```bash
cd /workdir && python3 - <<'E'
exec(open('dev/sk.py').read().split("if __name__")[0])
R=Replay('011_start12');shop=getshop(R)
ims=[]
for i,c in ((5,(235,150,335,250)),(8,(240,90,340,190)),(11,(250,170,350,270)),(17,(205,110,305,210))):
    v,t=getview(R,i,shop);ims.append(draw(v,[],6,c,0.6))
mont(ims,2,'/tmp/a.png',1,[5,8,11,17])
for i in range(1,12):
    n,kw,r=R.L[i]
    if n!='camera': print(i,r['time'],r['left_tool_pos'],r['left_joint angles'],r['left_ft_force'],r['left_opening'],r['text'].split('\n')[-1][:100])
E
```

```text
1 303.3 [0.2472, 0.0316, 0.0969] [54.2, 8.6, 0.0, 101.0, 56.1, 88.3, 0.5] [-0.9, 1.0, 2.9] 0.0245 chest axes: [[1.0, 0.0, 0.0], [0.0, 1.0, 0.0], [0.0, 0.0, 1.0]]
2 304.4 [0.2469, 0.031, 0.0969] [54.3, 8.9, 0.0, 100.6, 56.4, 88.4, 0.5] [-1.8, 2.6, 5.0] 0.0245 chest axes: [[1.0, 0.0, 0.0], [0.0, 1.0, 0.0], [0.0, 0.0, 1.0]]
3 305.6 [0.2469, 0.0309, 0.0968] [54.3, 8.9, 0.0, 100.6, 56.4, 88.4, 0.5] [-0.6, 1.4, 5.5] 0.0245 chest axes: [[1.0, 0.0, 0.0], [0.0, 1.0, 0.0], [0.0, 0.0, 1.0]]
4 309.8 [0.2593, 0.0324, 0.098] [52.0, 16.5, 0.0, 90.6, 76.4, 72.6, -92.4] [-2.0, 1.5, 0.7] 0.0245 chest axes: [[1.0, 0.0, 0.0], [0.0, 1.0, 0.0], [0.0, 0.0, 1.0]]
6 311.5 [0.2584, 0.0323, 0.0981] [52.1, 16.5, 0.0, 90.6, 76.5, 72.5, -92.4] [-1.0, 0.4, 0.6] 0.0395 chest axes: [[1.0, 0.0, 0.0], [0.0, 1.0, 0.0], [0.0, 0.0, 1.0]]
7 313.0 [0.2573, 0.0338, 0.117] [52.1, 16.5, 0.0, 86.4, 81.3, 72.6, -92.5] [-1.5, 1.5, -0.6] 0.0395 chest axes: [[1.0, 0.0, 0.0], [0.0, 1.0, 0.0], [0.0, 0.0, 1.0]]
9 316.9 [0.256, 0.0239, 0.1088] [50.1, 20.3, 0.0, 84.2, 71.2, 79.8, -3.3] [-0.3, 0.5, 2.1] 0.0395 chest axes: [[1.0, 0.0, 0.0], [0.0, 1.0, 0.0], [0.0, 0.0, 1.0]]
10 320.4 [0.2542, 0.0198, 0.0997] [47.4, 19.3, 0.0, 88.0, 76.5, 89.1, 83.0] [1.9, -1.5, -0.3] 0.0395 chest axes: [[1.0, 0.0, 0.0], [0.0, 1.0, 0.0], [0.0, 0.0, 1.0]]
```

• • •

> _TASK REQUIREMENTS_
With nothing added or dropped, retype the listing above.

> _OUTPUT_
```bash
cd /workdir && python3 - <<'E'
exec(open('dev/sk.py').read().split("if __name__")[0])
R=Replay('011_start12');shop=getshop(R)
ims=[]
for i,c in ((5,(235,150,335,250)),(8,(240,90,340,190)),(11,(250,170,350,270)),(17,(205,110,305,210))):
    v,t=getview(R,i,shop);ims.append(draw(v,[],6,c,0.6))
mont(ims,2,'/tmp/a.png',1,[5,8,11,17])
for i in range(1,12):
    n,kw,r=R.L[i]
    if n!='camera': print(i,r['time'],r['left_tool_pos'],r['left_joint angles'],r['left_ft_force'],r['left_opening'],r['text'].split('\n')[-1][:100])
E
```

```text
1 303.3 [0.2472, 0.0316, 0.0969] [54.2, 8.6, 0.0, 101.0, 56.1, 88.3, 0.5] [-0.9, 1.0, 2.9] 0.0245 chest axes: [[1.0, 0.0, 0.0], [0.0, 1.0, 0.0], [0.0, 0.0, 1.0]]
2 304.4 [0.2469, 0.031, 0.0969] [54.3, 8.9, 0.0, 100.6, 56.4, 88.4, 0.5] [-1.8, 2.6, 5.0] 0.0245 chest axes: [[1.0, 0.0, 0.0], [0.0, 1.0, 0.0], [0.0, 0.0, 1.0]]
3 305.6 [0.2469, 0.0309, 0.0968] [54.3, 8.9, 0.0, 100.6, 56.4, 88.4, 0.5] [-0.6, 1.4, 5.5] 0.0245 chest axes: [[1.0, 0.0, 0.0], [0.0, 1.0, 0.0], [0.0, 0.0, 1.0]]
4 309.8 [0.2593, 0.0324, 0.098] [52.0, 16.5, 0.0, 90.6, 76.4, 72.6, -92.4] [-2.0, 1.5, 0.7] 0.0245 chest axes: [[1.0, 0.0, 0.0], [0.0, 1.0, 0.0], [0.0, 0.0, 1.0]]
6 311.5 [0.2584, 0.0323, 0.0981] [52.1, 16.5, 0.0, 90.6, 76.5, 72.5, -92.4] [-1.0, 0.4, 0.6] 0.0395 chest axes: [[1.0, 0.0, 0.0], [0.0, 1.0, 0.0], [0.0, 0.0, 1.0]]
7 313.0 [0.2573, 0.0338, 0.117] [52.1, 16.5, 0.0, 86.4, 81.3, 72.6, -92.5] [-1.5, 1.5, -0.6] 0.0395 chest axes: [[1.0, 0.0, 0.0], [0.0, 1.0, 0.0], [0.0, 0.0, 1.0]]
9 316.9 [0.256, 0.0239, 0.1088] [50.1, 20.3, 0.0, 84.2, 71.2, 79.8, -3.3] [-0.3, 0.5, 2.1] 0.0395 chest axes: [[1.0, 0.0, 0.0], [0.0, 1.0, 0.0], [0.0, 0.0, 1.0]]
10 320.4 [0.2542, 0.0198, 0.0997] [47.4, 19.3, 0.0, 88.0, 76.5, 89.1, 83.0] [1.9, -1.5, -0.3] 0.0395 chest axes: [[1.0, 0.0, 0.0], [0.0, 1.0, 0.0], [0.0, 0.0, 1.0]]
```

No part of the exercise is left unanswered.